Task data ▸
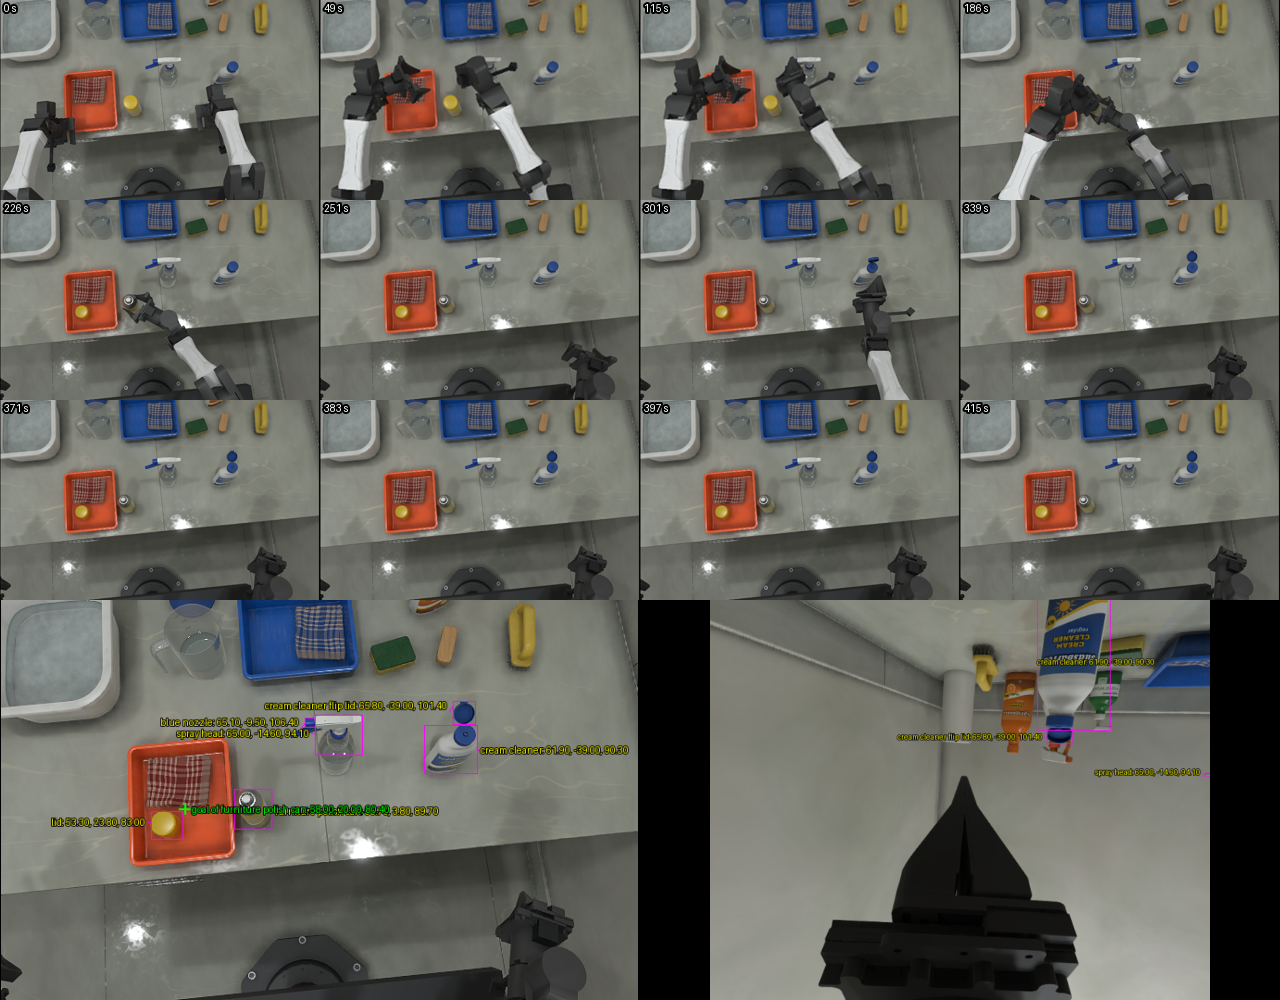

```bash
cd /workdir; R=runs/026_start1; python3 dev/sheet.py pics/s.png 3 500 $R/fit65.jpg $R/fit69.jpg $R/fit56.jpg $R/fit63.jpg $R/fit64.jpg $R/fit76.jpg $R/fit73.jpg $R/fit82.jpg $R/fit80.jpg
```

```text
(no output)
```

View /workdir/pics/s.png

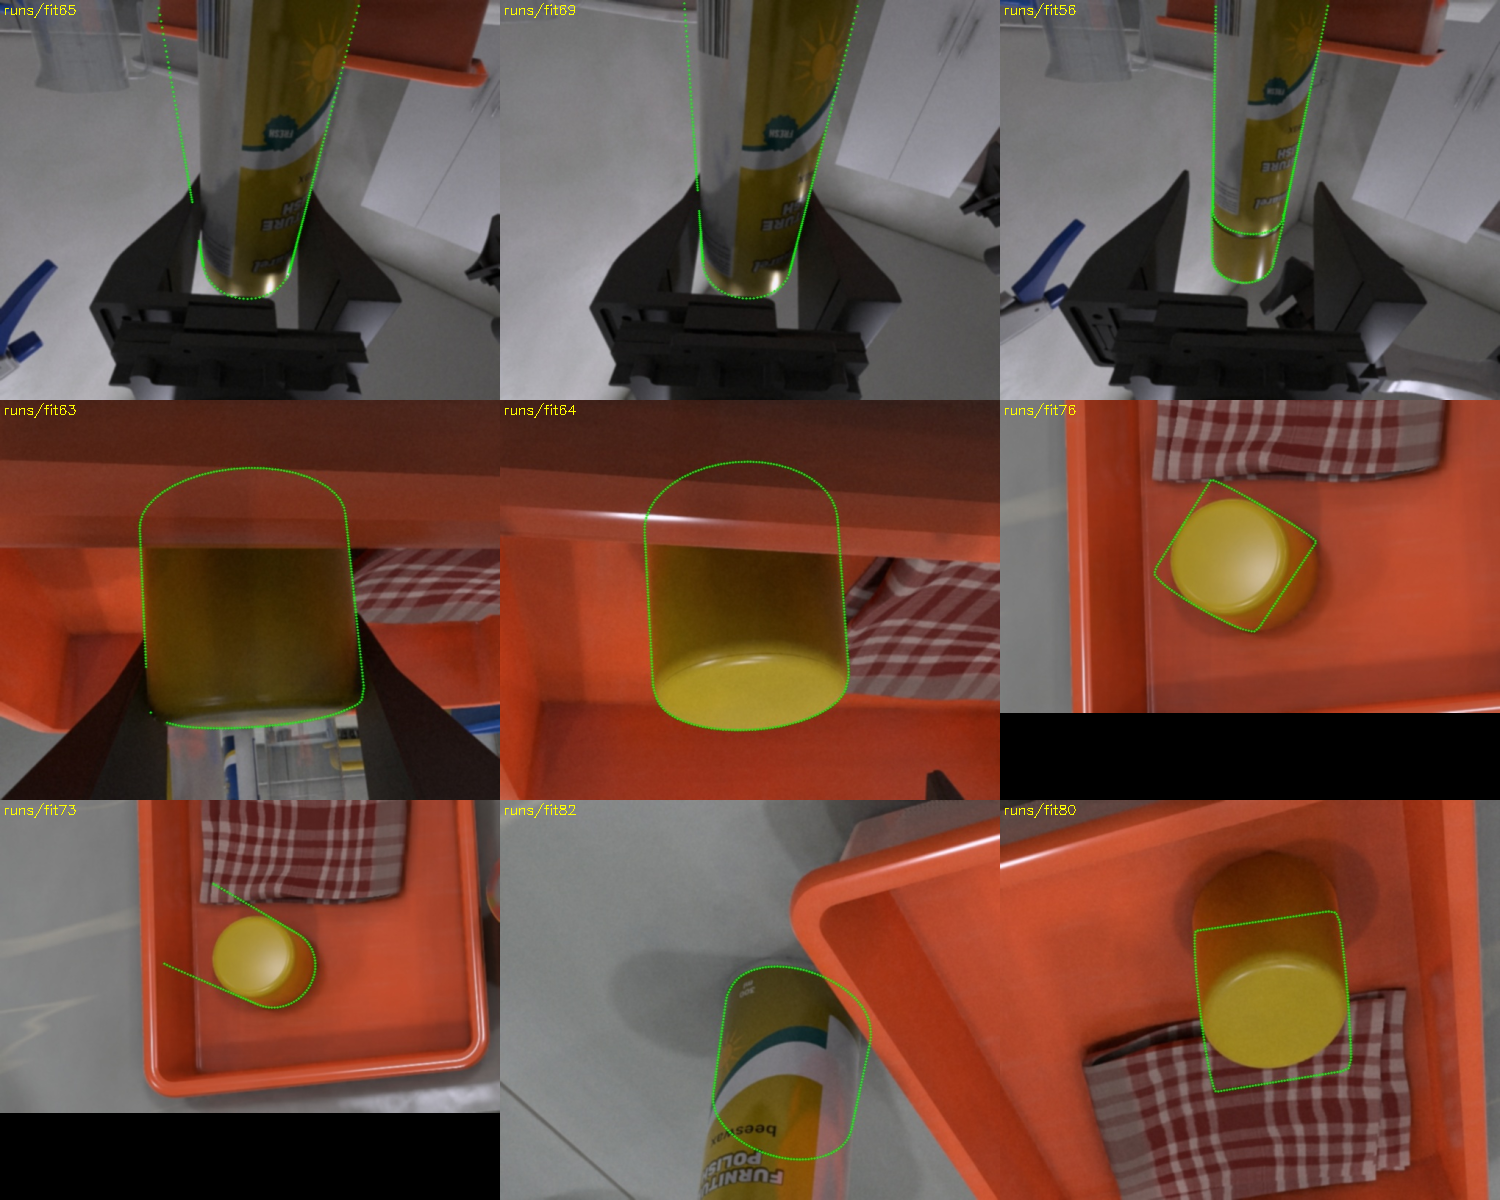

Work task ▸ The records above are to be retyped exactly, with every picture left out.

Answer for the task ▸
```bash
cd /workdir; R=runs/026_start1; python3 dev/sheet.py pics/s.png 3 500 $R/fit65.jpg $R/fit69.jpg $R/fit56.jpg $R/fit63.jpg $R/fit64.jpg $R/fit76.jpg $R/fit73.jpg $R/fit82.jpg $R/fit80.jpg
```

```text
(no output)
```

View /workdir/pics/s.png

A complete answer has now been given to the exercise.